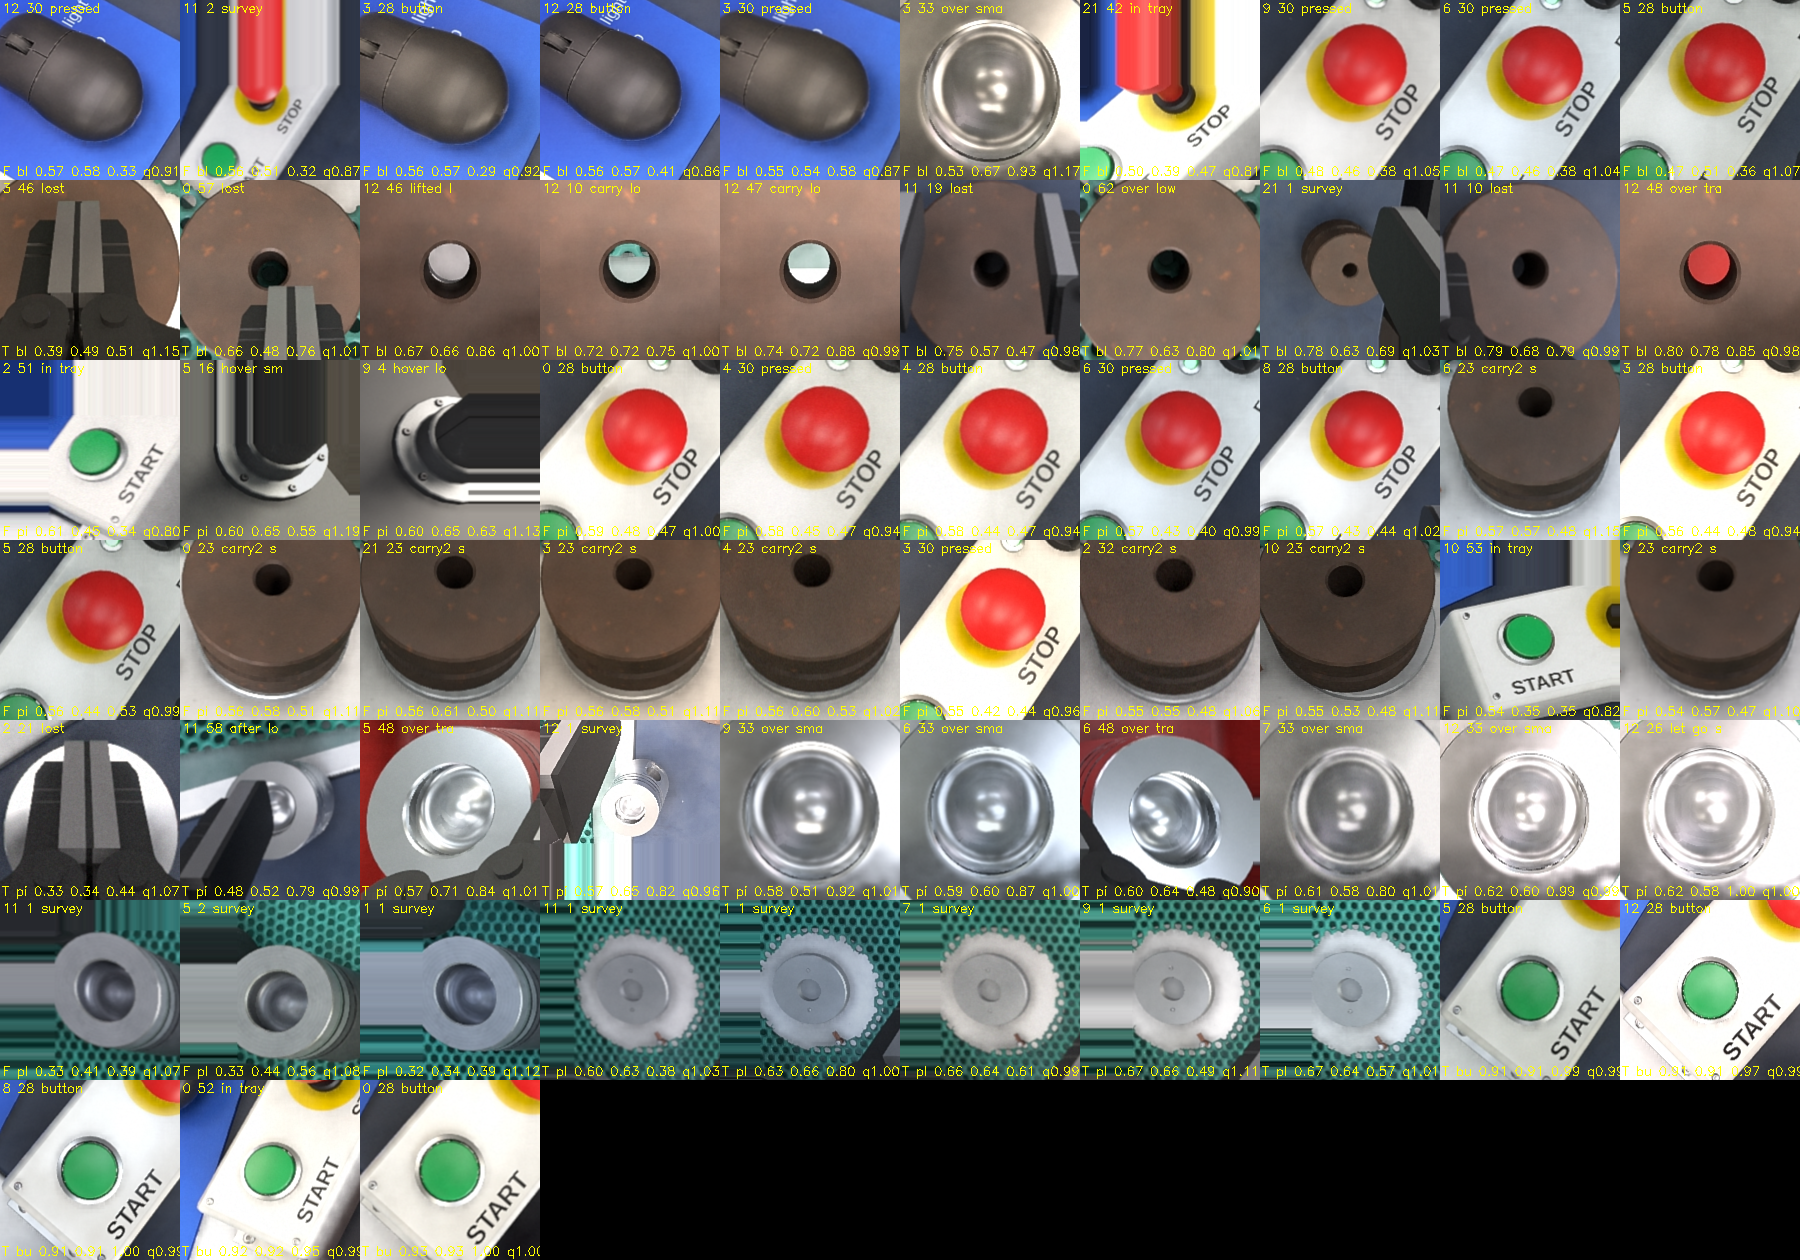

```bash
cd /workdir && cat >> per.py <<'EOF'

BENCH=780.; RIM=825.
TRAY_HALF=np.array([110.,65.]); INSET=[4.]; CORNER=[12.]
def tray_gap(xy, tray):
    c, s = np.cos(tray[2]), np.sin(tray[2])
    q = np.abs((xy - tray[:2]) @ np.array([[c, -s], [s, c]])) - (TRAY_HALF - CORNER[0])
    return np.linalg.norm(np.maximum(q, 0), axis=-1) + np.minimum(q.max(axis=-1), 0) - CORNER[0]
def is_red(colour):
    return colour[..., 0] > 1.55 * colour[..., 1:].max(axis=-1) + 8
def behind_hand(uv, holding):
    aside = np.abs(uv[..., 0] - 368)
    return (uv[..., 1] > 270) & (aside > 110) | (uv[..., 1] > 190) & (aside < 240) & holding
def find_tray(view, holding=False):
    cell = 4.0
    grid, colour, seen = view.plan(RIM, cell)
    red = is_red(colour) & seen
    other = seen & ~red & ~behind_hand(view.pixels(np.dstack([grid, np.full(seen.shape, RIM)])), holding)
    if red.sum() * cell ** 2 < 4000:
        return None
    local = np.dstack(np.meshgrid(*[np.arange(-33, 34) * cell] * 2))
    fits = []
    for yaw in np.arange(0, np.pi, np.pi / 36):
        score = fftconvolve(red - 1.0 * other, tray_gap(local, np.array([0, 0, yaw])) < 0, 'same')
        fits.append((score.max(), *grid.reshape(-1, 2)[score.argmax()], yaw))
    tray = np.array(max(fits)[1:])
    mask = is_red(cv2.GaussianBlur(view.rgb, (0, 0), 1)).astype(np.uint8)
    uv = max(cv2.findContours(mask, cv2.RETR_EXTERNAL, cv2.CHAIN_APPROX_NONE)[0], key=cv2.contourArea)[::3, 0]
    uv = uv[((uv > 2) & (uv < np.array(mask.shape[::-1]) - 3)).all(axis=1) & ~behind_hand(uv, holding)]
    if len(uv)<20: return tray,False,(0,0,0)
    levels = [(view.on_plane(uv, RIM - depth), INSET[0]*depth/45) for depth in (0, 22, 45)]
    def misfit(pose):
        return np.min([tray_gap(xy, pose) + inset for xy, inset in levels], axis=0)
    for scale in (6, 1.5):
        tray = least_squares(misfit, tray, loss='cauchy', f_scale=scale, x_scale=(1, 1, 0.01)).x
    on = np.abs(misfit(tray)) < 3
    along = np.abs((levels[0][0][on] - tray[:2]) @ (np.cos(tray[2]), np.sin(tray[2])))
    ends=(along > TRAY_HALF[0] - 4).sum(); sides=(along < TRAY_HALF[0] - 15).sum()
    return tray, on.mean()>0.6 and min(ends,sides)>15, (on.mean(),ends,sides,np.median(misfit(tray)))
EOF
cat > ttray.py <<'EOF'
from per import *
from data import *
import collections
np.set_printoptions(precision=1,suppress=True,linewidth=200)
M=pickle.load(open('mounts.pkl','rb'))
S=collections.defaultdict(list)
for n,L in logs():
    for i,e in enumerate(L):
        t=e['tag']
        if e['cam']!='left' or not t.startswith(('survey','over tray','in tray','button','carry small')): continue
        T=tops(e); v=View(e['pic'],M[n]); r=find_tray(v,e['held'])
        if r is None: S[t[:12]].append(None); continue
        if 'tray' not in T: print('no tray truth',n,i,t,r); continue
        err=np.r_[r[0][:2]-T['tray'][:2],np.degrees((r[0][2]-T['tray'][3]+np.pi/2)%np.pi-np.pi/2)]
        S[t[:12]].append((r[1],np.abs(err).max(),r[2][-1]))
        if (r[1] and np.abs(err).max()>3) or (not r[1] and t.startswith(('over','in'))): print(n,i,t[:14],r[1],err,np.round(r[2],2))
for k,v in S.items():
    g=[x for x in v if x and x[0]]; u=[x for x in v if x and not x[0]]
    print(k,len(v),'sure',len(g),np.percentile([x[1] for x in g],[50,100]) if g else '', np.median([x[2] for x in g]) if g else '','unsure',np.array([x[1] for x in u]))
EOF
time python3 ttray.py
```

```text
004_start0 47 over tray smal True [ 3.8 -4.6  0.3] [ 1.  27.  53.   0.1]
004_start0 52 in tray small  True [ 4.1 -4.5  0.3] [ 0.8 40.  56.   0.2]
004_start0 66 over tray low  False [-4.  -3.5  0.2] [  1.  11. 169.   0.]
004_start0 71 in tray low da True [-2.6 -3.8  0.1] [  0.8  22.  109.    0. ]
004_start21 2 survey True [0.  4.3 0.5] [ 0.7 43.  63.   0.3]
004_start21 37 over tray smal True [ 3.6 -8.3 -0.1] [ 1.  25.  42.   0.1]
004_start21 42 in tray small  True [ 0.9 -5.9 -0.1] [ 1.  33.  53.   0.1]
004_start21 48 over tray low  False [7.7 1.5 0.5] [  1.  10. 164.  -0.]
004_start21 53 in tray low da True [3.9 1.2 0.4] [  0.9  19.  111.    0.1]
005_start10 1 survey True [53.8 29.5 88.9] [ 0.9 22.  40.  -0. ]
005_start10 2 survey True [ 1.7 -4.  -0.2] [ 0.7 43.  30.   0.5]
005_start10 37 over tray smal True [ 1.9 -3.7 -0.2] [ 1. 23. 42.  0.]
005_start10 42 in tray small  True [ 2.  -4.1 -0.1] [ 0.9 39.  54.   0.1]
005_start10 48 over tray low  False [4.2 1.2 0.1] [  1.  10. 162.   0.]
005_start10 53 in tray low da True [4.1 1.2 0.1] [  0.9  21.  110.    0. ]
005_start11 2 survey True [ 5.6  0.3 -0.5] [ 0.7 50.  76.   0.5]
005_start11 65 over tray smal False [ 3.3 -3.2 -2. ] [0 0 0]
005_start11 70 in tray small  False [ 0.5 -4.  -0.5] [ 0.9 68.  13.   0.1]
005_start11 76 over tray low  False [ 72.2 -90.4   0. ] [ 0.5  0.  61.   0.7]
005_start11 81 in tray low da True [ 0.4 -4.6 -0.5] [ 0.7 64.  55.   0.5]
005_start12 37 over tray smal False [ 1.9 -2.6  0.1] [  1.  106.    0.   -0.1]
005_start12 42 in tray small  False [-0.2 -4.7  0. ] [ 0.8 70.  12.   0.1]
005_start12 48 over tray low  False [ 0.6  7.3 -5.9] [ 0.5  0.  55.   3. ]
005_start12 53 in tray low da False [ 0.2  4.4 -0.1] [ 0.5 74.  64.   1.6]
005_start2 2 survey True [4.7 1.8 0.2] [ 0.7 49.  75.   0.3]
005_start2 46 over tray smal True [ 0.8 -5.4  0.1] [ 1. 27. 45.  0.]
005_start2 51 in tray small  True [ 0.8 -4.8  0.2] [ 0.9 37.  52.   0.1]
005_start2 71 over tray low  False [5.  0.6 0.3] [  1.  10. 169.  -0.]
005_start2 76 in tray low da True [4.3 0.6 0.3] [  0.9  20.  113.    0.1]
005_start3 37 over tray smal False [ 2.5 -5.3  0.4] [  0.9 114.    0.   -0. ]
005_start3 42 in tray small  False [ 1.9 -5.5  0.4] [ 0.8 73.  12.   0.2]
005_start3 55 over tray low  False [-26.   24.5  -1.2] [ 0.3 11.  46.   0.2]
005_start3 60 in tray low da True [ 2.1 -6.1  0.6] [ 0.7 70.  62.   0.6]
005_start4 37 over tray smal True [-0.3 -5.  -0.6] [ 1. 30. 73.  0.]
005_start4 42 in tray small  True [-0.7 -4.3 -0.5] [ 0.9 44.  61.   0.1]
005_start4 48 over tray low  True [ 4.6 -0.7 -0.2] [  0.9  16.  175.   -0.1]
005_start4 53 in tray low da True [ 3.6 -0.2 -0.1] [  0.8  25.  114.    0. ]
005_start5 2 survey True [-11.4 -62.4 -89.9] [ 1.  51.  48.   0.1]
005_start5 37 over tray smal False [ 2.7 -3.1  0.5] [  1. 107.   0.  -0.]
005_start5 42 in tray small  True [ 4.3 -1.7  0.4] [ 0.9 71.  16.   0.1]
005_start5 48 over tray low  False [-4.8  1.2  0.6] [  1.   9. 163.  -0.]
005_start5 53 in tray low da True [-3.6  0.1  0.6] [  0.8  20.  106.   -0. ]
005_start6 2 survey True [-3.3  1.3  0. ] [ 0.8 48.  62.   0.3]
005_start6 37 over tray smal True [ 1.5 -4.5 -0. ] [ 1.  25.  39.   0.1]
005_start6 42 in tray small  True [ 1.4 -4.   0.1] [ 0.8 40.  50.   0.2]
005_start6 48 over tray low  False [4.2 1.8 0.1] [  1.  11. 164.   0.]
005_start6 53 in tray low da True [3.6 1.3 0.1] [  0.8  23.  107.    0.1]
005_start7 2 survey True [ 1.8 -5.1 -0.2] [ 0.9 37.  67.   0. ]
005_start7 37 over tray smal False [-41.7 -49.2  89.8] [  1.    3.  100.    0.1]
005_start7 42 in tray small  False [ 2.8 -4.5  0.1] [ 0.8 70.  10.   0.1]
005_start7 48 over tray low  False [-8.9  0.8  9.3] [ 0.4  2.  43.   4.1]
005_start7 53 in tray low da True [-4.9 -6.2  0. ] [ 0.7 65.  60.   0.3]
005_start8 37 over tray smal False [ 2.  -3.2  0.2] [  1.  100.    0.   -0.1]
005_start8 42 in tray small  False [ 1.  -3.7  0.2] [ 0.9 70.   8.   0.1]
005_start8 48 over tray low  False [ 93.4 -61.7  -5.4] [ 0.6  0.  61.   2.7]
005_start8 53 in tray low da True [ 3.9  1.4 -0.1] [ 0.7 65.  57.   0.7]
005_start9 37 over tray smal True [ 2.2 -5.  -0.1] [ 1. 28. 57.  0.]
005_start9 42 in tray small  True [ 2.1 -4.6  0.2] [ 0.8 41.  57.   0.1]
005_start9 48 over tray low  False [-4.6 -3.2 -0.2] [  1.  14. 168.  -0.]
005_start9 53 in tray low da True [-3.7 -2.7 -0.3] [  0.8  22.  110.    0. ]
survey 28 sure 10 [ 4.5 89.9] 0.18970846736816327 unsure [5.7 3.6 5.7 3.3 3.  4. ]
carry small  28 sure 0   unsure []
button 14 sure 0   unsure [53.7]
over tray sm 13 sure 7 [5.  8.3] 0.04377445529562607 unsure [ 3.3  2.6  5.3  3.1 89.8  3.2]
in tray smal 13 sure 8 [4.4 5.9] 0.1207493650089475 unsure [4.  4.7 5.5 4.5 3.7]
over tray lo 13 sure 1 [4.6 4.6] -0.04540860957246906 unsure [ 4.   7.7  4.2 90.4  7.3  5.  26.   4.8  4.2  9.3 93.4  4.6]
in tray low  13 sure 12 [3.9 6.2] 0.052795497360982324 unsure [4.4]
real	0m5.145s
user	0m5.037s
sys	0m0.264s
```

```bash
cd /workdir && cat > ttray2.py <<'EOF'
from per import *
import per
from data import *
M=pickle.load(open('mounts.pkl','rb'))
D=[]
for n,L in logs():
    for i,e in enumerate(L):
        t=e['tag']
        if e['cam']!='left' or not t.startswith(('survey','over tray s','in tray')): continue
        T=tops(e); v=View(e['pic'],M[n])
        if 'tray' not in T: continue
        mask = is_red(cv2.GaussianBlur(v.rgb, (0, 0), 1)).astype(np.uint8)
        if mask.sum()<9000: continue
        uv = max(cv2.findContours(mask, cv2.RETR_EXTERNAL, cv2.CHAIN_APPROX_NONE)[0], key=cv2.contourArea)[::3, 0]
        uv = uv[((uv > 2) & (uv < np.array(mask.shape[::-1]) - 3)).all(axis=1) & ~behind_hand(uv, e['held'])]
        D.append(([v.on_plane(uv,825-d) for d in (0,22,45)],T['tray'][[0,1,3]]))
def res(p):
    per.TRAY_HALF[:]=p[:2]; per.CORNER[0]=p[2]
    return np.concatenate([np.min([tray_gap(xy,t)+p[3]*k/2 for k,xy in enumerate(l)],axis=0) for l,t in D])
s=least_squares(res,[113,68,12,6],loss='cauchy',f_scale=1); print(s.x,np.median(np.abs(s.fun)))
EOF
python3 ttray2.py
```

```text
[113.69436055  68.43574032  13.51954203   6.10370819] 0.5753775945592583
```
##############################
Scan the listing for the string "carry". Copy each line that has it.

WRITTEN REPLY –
        if e['cam']!='left' or not t.startswith(('survey','over tray','in tray','button','carry small')): continue
carry small  28 sure 0   unsure []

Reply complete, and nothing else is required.